Albireo reported a net loss of $6.7 million for the quarter ended March 31, 2017, compared with a net loss of $3.2 million for the corresponding 2016 period. As of March 31, 2017, cash and cash equivalents totaled $20.1 million.
“In the first part of 2017, we continued to make significant progress toward our goal of bringing A4250 to children suffering from progressive familial intrahepatic cholestasis (PFIC). We were delighted to have had clinical data from our Phase 2 study in children with cholestatic liver disease selected for a recent oral presentation at The International Liver Congress™ 2017,” said Ron Cooper, President and Chief Executive Officer of Albireo. “Following consultation with regulatory authorities in both the United States and Europe, we are currently finalizing the design of our Phase 3 program for A4250, which we plan to initiate in the second half of 2017.”
Recent Highlights and Corporate Update
- Following meetings with the U.S. Food and Drug Administration (FDA) and the European Medicines Agency (EMA), Albireo is finalizing the design of a Phase 3 program for A4250 in patients with PFIC with the objective of supporting approval of A4250 in both regions. Albireo expects to initiate its planned Phase 3 clinical trial of A4250 in patients with PFIC in the second half of 2017.
- Data from Albireo’s Phase 2 open label, dose-finding clinical trial of A4250 in children with cholestatic liver disease and pruritus were presented in April in the late-breaker session at The International Liver Congress™ 2017 in Amsterdam. The data, from the trial’s first five cohorts, showed that four weeks of treatment with A4250 reduced serum bile acid levels in a substantial majority of participating patients, particularly PFIC patients, with improvement in pruritus across multiple assessment scales and a significant correlation between reduction in serum bile acids and reduction in pruritus. There were no serious adverse events determined to be treatment-related observed in the trial, and most adverse events, including some increased transaminases, were transient. A4250 exhibited a favorable overall tolerability profile in the trial.
- Albireo hosted a Key Opinion Leader breakfast meeting focused on rare pediatric liver diseases in New York City in April 2017.
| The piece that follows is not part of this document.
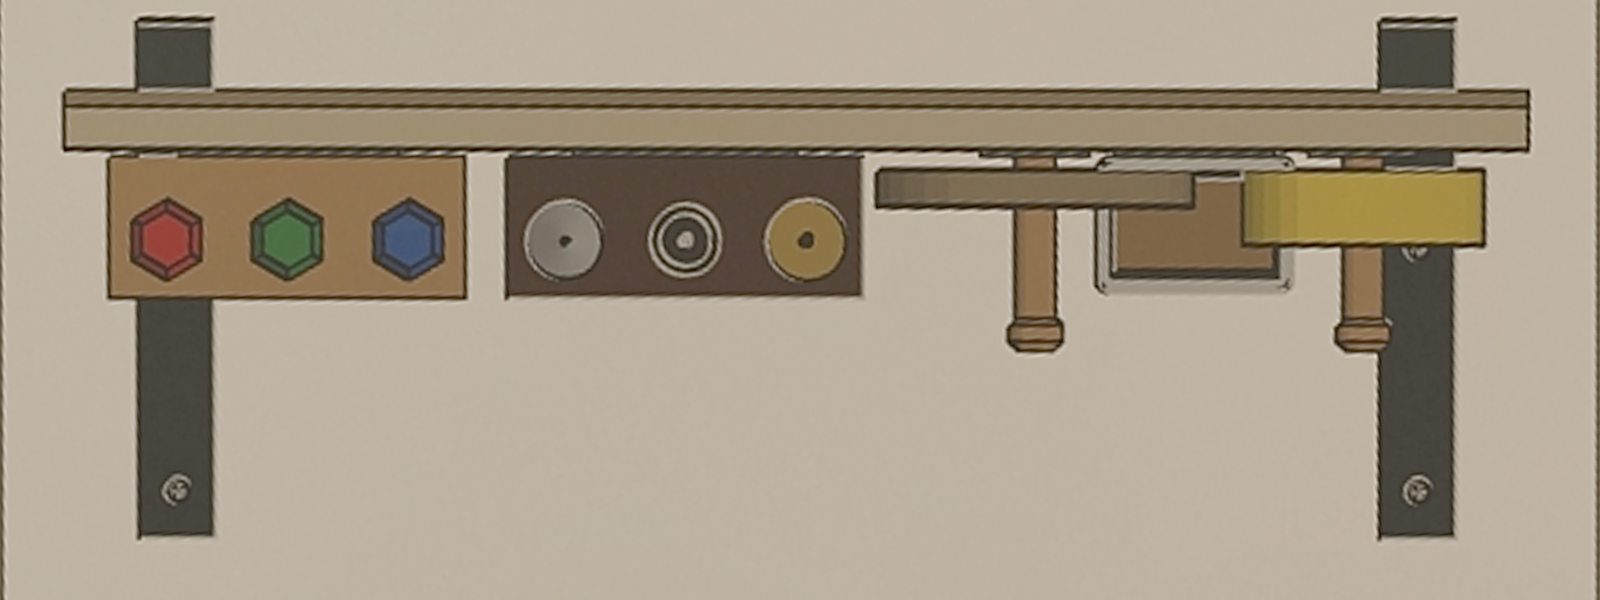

- Data from a Phase 2 clinical trial of elobixibat in chronic constipation conducted by licensee EA Pharma Co., Ltd. (EA Pharma) in Japan was presented at Digestive Disease Week® 2017. Following completion of subsequent Phase 3 clinical development, EA Pharma submitted an application for regulatory approval of elobixibat to treat chronic constipation in Japan.
Financial Results for the Quarter ended March 31, 2017
Cash Position: Cash and cash equivalents totaled $20.1 million as of March 31, 2017.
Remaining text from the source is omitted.